Rewriting history on the filibuster
By George Will
JewishWorldReview.com | Ideas are not responsible for the people who believe them, but when evaluating Senate Majority Leader Harry Reid’s ideas for making the Senate more like the House of Representatives, consider the source. Reid is just a legislative mechanic trying to make Congress’s machinery efficiently responsive to his party’s progressivism. And proper progressives think that the Constitution, understood as a charter of limited government, is unconstitutional.
They think that the “living” Constitution gives government powers sufficient for whatever its ambitions are, enabling it to respond quickly to clamorous majorities. Hence the progressive campaign to substantially weaken the ability of senators to use filibusters to delay action.
Until 1917, it was generally impossible to stop extended Senate debates. Then — during the administration of Woodrow Wilson, the Democrats’ first progressive president — the Senate adopted the cloture rule, whereby debate could be ended by a two-thirds majority vote. In 1975, the requirement was lowered to three-fifths. If there is now another weakening of minority rights, particularly by a change brought about by breaking Senate rules, the Senate will resemble the House. There the majority controls the process, and the disregarded minority can only hope to one day become the majority and repay disregard in kind.
Wilson was the first president to criticize the American founding, which he did because the Constitution bristles with delaying and blocking mechanisms, especially the separation of powers. The point of progressivism, say its adherents, is to progress up from the Founders’ fetish with limiting government and restraining majorities. Hence progressives’ animus against the filibuster, which protects minority rights by allowing for the measurement of intensity as well as mere numbers.
Since there have been 50 states, Republicans have never had 60 senators. Democrats have had that many after 11 elections. Both parties are situational ethicists regarding the filibuster — in 2005, a Republican Senate majority threatened to forbid filibusters of judicial nominees during George W. Bush’s administration. It is, however, when filibusters impede the liberal agenda that excited editorials are written and solemn seminars convened to deplore the “constitutional crisis” of a “dysfunctional Congress.”

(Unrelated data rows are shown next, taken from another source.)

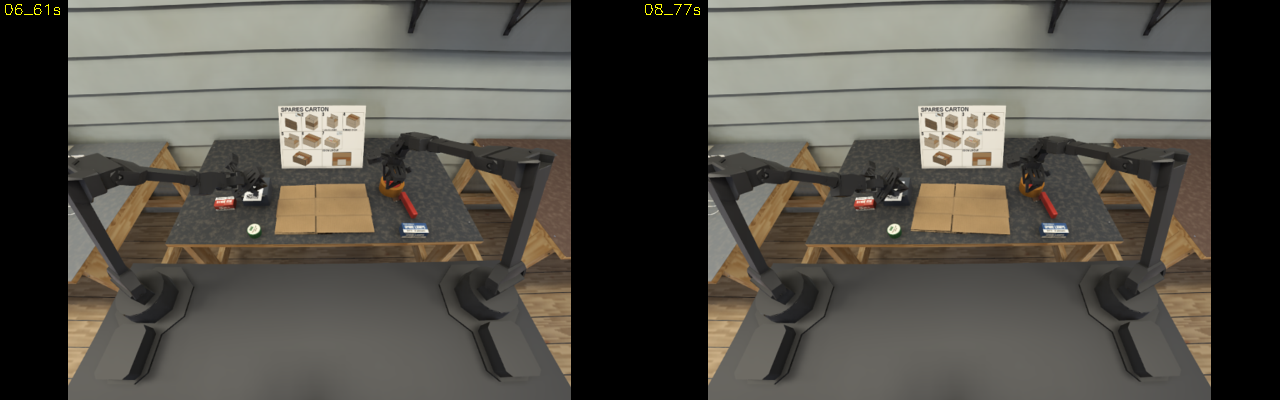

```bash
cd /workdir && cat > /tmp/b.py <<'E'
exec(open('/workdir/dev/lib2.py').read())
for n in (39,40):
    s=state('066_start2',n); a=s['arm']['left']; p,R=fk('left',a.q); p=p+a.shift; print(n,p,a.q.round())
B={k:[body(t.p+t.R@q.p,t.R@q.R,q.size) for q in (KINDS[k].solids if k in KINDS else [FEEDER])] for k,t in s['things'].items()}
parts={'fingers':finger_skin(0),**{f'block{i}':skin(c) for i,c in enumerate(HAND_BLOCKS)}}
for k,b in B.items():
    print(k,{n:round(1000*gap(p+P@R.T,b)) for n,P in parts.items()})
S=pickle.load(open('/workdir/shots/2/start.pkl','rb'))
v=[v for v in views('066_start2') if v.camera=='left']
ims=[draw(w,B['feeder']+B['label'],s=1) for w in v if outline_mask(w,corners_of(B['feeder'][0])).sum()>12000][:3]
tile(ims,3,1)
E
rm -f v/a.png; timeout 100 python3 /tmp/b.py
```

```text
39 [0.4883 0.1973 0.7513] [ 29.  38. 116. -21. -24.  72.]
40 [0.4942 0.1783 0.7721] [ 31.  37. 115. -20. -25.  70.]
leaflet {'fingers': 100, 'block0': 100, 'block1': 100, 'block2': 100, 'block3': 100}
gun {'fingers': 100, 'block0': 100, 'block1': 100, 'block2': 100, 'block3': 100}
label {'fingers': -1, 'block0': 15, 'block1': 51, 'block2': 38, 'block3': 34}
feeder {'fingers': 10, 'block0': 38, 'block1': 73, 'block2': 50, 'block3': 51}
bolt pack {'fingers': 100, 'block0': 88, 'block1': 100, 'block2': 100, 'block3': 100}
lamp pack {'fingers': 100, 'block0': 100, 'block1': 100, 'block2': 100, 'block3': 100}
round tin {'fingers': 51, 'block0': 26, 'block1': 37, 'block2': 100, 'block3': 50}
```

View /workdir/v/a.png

Recourse to filibusters has increased in tandem with, and partly because of, the 70 times Reid has used a parliamentary device (“filling the tree”) to limit and even deny the minority’s right to offer amendments to legislation. Furthermore, 69 times Reid has bypassed committees, bringing bills written in private directly to the Senate floor without any Republican participation. The filibuster is a means whereby the minority can give an overbearing majority an incentive to compromise. Yet progressives simultaneously complain about the filibuster and the absence of compromise.
Under Senate rules, it takes 67 votes to change the rules. Reid, however, may decide that in January, on the first day of the new session, the supposedly “new” Senate can adopt new rules by a simple majority. This ignores the fact that the Senate, unlike the House, is a continuing body because, with staggered elections, no more than one-third of its members can be new — and not nearly that many ever are new — at any time.
The Senate can adopt new rules by a simple majority only by ignoring its long-standing rules. In the 2005 argument about filibustering judicial nominees, Sen. Joe Biden believed, or was told he believed, this “arrogance of power” ignored the fact that “the Senate is not meant to be a place of pure majoritarianism.”
Four House Democrats have asked a federal court to declare Senate filibusters unconstitutional. They say that the supermajorities needed to end a filibuster infringe the principle of majority rule and dilute the votes of members of the House. The court has many reasons, each sufficient, for refusing to so rule, including these two:
The Constitution says that each house of Congress “may determine the rules of its proceedings.” Also, the Constitution requires of Congress six supermajorities (for ratifying treaties, proposing constitutional amendments for ratification, impeachment convictions, overriding vetoes, expelling members and removing an incapacitated president who objects to removal). It is a perverse non sequitur to say that if the Constitution does not mandate a particular supermajority, it is impermissible.
Conservatives believe that 98 percent of good governance consists of stopping bad — meaning most — ideas. So conservatives can tolerate liberal filibusters more easily than liberals, who relish hyperkinetic government, can tolerate conservative filibusters.
Come January, 21 of Reid’s 55 Democrats will have come to the Senate in 2009 or later. They have never been in the minority. They must remember this: Some day they may be.